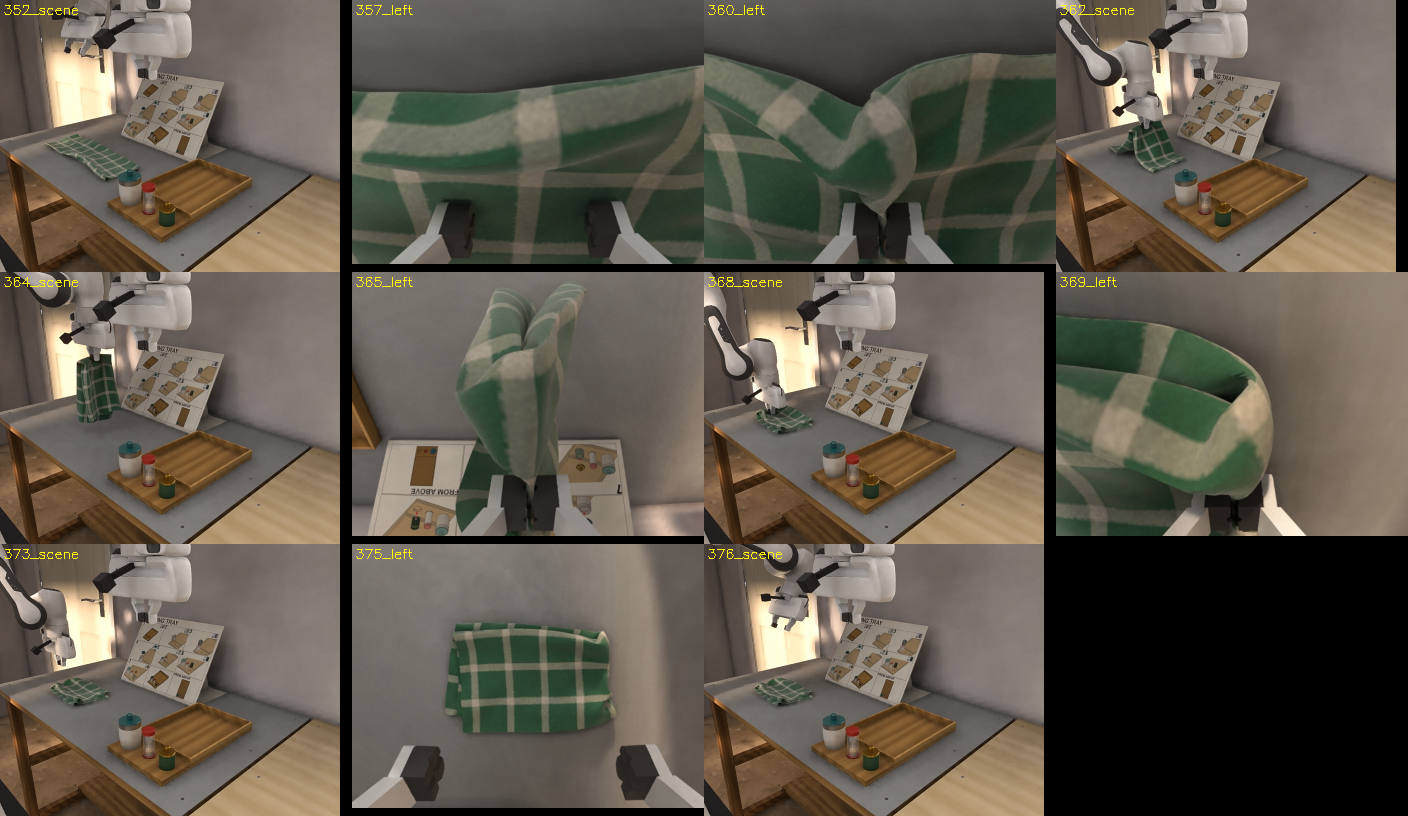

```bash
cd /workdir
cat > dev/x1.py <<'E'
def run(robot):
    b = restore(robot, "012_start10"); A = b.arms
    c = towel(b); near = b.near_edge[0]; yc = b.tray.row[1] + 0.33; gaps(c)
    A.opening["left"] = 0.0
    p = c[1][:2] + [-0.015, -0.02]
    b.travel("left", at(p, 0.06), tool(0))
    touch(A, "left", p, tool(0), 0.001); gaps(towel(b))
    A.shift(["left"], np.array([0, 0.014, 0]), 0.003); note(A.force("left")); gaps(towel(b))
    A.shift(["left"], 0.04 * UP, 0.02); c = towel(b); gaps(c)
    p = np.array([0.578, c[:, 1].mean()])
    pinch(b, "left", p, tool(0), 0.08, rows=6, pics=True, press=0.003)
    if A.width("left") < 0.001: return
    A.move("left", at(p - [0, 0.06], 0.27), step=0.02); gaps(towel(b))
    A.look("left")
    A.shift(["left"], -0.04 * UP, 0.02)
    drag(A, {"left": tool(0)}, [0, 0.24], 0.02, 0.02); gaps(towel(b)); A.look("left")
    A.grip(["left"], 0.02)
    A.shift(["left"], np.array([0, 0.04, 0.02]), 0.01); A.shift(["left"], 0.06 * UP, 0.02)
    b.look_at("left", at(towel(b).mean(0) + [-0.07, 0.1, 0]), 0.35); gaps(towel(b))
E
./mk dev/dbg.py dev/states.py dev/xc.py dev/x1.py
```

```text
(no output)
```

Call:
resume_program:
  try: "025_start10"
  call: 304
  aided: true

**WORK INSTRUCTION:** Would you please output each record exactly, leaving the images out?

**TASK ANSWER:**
```bash
cd /workdir
cat > dev/x1.py <<'E'
def run(robot):
    b = restore(robot, "012_start10"); A = b.arms
    c = towel(b); near = b.near_edge[0]; yc = b.tray.row[1] + 0.33; gaps(c)
    A.opening["left"] = 0.0
    p = c[1][:2] + [-0.015, -0.02]
    b.travel("left", at(p, 0.06), tool(0))
    touch(A, "left", p, tool(0), 0.001); gaps(towel(b))
    A.shift(["left"], np.array([0, 0.014, 0]), 0.003); note(A.force("left")); gaps(towel(b))
    A.shift(["left"], 0.04 * UP, 0.02); c = towel(b); gaps(c)
    p = np.array([0.578, c[:, 1].mean()])
    pinch(b, "left", p, tool(0), 0.08, rows=6, pics=True, press=0.003)
    if A.width("left") < 0.001: return
    A.move("left", at(p - [0, 0.06], 0.27), step=0.02); gaps(towel(b))
    A.look("left")
    A.shift(["left"], -0.04 * UP, 0.02)
    drag(A, {"left": tool(0)}, [0, 0.24], 0.02, 0.02); gaps(towel(b)); A.look("left")
    A.grip(["left"], 0.02)
    A.shift(["left"], np.array([0, 0.04, 0.02]), 0.01); A.shift(["left"], 0.06 * UP, 0.02)
    b.look_at("left", at(towel(b).mean(0) + [-0.07, 0.1, 0]), 0.35); gaps(towel(b))
E
./mk dev/dbg.py dev/states.py dev/xc.py dev/x1.py
```

```text
(no output)
```

Call:
resume_program:
  try: "025_start10"
  call: 304
  aided: true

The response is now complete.